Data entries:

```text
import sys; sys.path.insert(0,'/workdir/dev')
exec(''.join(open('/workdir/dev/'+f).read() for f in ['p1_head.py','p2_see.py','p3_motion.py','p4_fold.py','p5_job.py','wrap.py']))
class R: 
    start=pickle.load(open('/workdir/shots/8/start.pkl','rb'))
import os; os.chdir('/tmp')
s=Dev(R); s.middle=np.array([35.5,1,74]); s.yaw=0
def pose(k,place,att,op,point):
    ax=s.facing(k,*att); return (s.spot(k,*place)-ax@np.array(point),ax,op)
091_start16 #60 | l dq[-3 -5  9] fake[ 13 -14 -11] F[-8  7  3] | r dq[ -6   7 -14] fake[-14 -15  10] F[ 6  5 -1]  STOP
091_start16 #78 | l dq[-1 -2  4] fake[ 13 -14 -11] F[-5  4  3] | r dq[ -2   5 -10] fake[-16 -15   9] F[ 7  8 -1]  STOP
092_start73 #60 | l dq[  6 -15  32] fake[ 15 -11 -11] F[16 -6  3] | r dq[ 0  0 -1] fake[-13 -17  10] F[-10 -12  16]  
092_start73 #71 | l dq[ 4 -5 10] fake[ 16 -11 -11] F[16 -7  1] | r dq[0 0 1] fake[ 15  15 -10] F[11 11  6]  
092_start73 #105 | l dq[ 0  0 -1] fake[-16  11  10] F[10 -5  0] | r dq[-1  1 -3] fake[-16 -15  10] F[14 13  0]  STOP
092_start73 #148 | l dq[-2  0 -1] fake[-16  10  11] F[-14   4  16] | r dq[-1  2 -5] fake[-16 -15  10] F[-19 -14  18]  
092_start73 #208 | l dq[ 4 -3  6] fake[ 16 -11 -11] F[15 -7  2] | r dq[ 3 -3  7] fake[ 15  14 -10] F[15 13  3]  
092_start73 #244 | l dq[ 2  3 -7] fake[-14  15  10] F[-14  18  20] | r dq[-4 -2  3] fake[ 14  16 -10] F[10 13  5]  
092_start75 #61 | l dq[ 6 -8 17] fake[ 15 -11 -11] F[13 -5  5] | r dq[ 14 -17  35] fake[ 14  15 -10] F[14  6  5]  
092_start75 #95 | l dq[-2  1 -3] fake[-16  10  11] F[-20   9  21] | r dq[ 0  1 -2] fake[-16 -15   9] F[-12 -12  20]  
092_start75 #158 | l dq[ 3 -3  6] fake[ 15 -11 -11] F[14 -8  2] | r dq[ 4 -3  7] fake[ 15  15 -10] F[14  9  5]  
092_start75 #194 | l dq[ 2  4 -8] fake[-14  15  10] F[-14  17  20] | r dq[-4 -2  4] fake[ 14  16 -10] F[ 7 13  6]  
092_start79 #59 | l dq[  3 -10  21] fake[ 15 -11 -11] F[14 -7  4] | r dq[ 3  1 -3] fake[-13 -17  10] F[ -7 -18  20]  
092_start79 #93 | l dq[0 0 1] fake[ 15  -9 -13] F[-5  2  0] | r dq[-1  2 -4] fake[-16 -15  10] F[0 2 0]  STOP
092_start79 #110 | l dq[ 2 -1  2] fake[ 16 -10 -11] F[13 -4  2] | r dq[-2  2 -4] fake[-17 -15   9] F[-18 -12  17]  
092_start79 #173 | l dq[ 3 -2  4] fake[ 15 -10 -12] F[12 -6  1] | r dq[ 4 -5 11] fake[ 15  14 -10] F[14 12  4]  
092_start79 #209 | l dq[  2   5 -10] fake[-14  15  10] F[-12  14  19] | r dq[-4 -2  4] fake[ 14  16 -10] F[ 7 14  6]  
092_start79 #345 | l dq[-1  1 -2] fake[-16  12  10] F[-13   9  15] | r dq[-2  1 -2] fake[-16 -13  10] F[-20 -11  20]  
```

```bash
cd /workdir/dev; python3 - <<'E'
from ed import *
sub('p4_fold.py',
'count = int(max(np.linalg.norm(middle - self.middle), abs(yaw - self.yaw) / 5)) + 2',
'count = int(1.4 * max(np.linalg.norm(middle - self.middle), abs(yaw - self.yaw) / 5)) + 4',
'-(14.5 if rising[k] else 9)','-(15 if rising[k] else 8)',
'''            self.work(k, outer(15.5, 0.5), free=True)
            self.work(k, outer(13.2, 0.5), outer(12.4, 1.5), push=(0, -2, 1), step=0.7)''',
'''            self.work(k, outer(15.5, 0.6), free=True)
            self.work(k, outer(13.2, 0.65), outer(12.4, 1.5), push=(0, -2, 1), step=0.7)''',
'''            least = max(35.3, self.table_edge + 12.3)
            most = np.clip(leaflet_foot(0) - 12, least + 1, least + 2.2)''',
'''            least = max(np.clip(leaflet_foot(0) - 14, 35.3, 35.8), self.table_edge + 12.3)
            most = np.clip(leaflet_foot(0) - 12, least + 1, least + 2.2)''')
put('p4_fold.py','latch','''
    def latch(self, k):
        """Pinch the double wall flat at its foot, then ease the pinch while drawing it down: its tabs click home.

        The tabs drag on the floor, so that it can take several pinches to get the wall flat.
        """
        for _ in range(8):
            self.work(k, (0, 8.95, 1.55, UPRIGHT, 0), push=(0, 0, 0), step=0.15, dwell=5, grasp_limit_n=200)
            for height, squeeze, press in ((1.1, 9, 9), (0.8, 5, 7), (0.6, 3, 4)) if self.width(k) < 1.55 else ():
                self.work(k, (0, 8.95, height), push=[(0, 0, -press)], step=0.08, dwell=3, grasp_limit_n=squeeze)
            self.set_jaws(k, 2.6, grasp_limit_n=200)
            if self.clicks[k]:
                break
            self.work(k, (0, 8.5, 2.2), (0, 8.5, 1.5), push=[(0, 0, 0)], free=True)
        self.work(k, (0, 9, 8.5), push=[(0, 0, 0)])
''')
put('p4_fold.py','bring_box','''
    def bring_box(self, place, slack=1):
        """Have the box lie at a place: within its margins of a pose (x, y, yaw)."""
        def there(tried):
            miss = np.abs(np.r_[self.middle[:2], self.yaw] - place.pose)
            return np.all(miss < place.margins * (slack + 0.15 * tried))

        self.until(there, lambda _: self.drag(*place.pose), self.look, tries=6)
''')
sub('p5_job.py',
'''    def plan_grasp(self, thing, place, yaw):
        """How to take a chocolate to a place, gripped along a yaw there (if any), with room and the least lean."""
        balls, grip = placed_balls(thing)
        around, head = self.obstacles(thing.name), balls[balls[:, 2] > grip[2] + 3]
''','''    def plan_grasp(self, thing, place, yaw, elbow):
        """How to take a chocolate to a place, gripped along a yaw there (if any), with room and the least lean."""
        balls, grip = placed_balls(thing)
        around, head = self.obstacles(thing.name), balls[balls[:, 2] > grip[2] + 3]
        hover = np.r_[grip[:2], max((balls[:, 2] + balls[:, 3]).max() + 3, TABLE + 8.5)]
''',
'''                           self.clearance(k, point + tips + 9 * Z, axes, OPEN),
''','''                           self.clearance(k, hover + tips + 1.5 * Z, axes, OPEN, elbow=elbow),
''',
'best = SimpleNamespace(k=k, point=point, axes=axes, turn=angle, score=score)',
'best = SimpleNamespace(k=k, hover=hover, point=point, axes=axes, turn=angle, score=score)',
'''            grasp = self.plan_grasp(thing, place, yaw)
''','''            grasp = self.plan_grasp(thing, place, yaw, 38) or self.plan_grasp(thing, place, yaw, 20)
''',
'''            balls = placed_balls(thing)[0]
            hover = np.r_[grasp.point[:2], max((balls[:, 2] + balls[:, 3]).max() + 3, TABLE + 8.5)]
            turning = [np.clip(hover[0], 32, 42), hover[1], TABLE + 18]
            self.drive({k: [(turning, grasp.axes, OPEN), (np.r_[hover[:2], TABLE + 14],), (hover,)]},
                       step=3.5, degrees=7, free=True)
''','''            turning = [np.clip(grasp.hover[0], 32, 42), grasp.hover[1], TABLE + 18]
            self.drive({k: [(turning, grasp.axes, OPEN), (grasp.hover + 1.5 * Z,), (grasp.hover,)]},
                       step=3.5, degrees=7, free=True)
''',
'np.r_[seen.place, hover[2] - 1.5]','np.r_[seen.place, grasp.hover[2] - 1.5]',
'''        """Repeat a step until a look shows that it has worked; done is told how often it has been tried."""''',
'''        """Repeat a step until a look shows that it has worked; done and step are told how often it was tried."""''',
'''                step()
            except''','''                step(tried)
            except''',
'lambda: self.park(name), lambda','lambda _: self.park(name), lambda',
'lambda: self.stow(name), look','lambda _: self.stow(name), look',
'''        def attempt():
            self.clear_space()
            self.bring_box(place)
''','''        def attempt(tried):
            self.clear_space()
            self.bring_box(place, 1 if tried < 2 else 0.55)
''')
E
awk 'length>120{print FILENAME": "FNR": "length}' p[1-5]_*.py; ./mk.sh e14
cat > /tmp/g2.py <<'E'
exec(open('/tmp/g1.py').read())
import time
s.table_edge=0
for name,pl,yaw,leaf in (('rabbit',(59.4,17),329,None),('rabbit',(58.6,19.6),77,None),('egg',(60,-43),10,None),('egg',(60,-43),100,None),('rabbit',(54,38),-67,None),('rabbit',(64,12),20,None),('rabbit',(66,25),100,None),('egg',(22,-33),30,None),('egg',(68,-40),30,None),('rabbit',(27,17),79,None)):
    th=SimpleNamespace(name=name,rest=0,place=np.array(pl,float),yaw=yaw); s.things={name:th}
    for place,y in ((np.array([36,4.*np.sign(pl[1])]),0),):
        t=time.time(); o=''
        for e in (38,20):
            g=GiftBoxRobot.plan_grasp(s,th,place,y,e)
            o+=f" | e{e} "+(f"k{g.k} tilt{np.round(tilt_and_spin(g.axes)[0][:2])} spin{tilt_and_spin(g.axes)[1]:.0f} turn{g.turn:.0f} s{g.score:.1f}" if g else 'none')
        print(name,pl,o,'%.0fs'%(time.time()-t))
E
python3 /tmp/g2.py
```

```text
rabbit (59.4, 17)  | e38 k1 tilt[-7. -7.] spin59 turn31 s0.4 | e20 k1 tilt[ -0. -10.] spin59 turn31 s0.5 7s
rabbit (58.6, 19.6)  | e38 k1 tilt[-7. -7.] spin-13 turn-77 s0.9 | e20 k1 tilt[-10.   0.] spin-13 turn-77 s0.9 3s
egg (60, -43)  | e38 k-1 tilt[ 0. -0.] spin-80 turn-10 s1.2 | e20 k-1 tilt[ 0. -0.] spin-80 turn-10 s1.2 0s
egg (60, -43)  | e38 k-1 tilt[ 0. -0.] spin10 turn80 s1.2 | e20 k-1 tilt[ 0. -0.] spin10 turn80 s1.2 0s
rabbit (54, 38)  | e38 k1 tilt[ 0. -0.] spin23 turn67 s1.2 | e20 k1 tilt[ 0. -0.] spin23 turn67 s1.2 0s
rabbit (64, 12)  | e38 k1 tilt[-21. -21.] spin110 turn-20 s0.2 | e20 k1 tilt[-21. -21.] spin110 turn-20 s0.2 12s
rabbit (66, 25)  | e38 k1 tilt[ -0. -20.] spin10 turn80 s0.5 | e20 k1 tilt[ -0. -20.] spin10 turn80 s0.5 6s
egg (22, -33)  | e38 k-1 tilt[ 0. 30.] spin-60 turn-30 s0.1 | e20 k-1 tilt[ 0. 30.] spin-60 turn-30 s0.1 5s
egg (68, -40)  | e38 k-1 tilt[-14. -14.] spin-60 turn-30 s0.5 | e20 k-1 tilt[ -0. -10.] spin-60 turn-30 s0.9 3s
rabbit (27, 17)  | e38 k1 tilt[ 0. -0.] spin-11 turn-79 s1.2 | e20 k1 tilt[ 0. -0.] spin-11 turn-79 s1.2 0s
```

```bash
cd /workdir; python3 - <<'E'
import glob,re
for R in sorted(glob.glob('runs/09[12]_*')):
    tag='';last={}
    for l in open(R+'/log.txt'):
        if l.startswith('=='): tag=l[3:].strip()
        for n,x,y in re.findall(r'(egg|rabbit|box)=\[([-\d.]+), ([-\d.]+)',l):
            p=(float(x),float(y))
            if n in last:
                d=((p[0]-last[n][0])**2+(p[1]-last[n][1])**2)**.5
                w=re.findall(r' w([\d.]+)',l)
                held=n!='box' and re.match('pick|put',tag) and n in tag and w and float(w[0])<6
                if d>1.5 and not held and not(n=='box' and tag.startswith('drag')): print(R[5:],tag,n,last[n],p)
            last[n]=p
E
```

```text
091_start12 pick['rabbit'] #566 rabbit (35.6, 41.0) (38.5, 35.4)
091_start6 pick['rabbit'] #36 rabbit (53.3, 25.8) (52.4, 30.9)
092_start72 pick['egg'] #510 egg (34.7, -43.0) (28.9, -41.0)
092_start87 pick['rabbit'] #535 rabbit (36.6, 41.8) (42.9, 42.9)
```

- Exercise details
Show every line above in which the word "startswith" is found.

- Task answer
        if l.startswith('=='): tag=l[3:].strip()
                if d>1.5 and not held and not(n=='box' and tag.startswith('drag')): print(R[5:],tag,n,last[n],p)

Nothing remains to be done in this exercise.